Song by Paul McCartney

from the album Flaming Pie
- Released: 5 May 1997
- Recorded: 3 September 1992
- Studio: Hog Hill Mill (Icklesham, UK)
- Genre: Rock, folk rock
- Length: 2:29
- Label: Parlophone (UK) Capitol (US)
- Songwriter: Paul McCartney
- Producers: Paul McCartney, George Martin

Flaming Pie track listing
- 14 tracks "The Song We Were Singing"; "The World Tonight"; "If You Wanna"; "Somedays"; "Young Boy"; "Calico Skies"; "Flaming Pie"; "Heaven on a Sunday"; "Used to Be Bad"; "Souvenir"; "Little Willow"; "Really Love You"; "Beautiful Night"; "Great Day";

= Calico Skies =

"Calico Skies" is the sixth song on English musician Paul McCartney's 1997 album, Flaming Pie.

==Overview==
McCartney had been staying on Long Island when the category-three storm Hurricane Bob that made landfall had hit in August 1991. This made McCartney sit with an acoustic guitar and write what he describes as "a gentle love song that becomes a 1960s protest song". The song was co-produced by George Martin and McCartney, being started, finished, and mixed within a single session on 3 September 1992 in Sussex, England. It is the earliest recording on Flaming Pie.

McCartney says of the song: "Bob” the hurricane, knocked out all the power; it was all candle-light, cooking on a woodfire. Very primitive, but we like that enforced simplicity. I couldn't play records, so I made up little acoustic pieces. This was one of them—it's a primitive little powercut memory."

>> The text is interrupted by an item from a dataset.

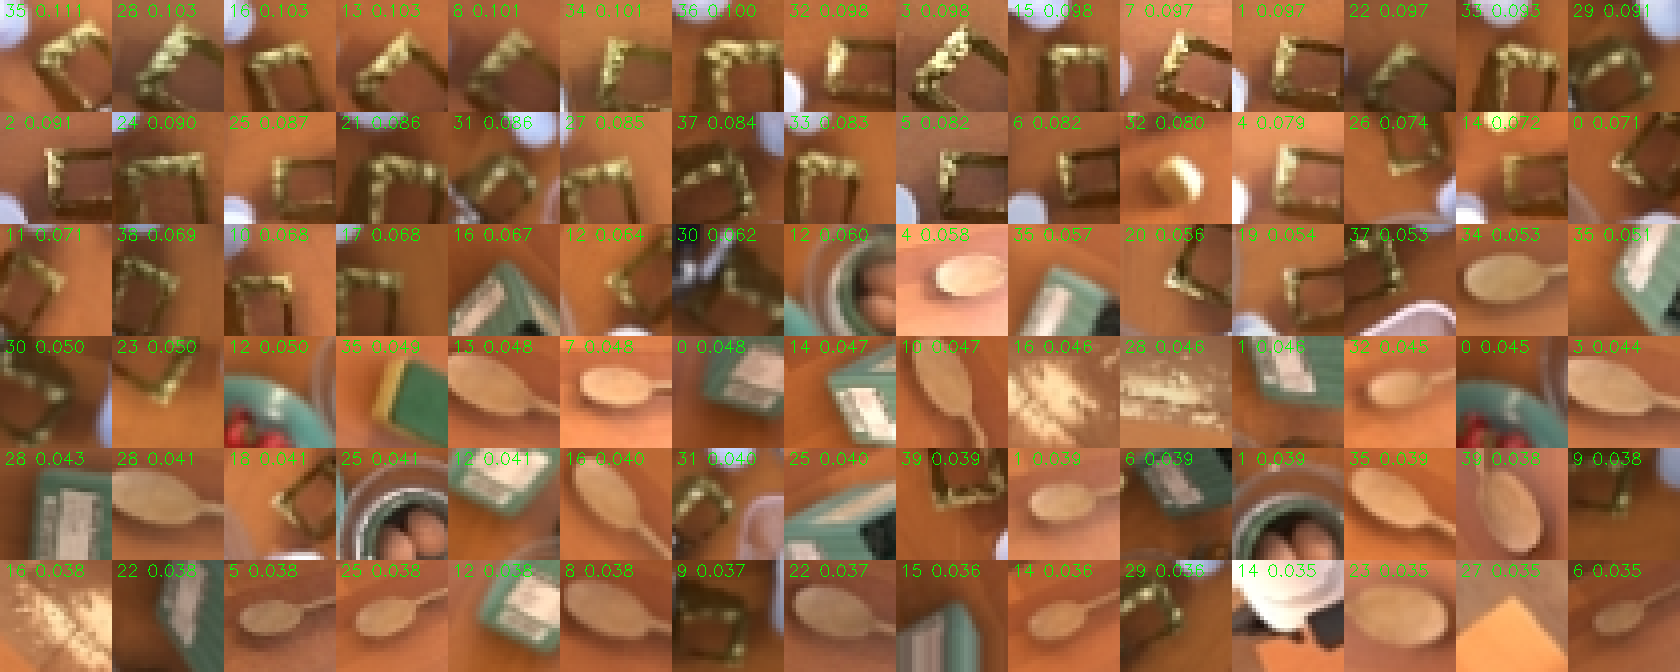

"Calico Skies" was arranged for string quartet; this version was included on McCartney's 1999 album Working Classical. The song was also re-recorded for inclusion on the album Hope which was released in 2003 to aid victims of the Iraq War.

In 2020, McCartney released an acoustic recording of the song, subtitled "Campfire Version”.

==Personnel==
- Paul McCartney – vocals, acoustic guitar, producer
- Bob Kraushaar – engineer
- George Martin – producer

==Cover versions==
Mike Nugent and Nancy Sirloni covered the song on the album "Let Us In" Nashville: A Tribute to Linda McCartney, consisting of country-themed covers of McCartney songs by various artists, released on 21 November 2011, a benefit album for The Women and Cancer Fund.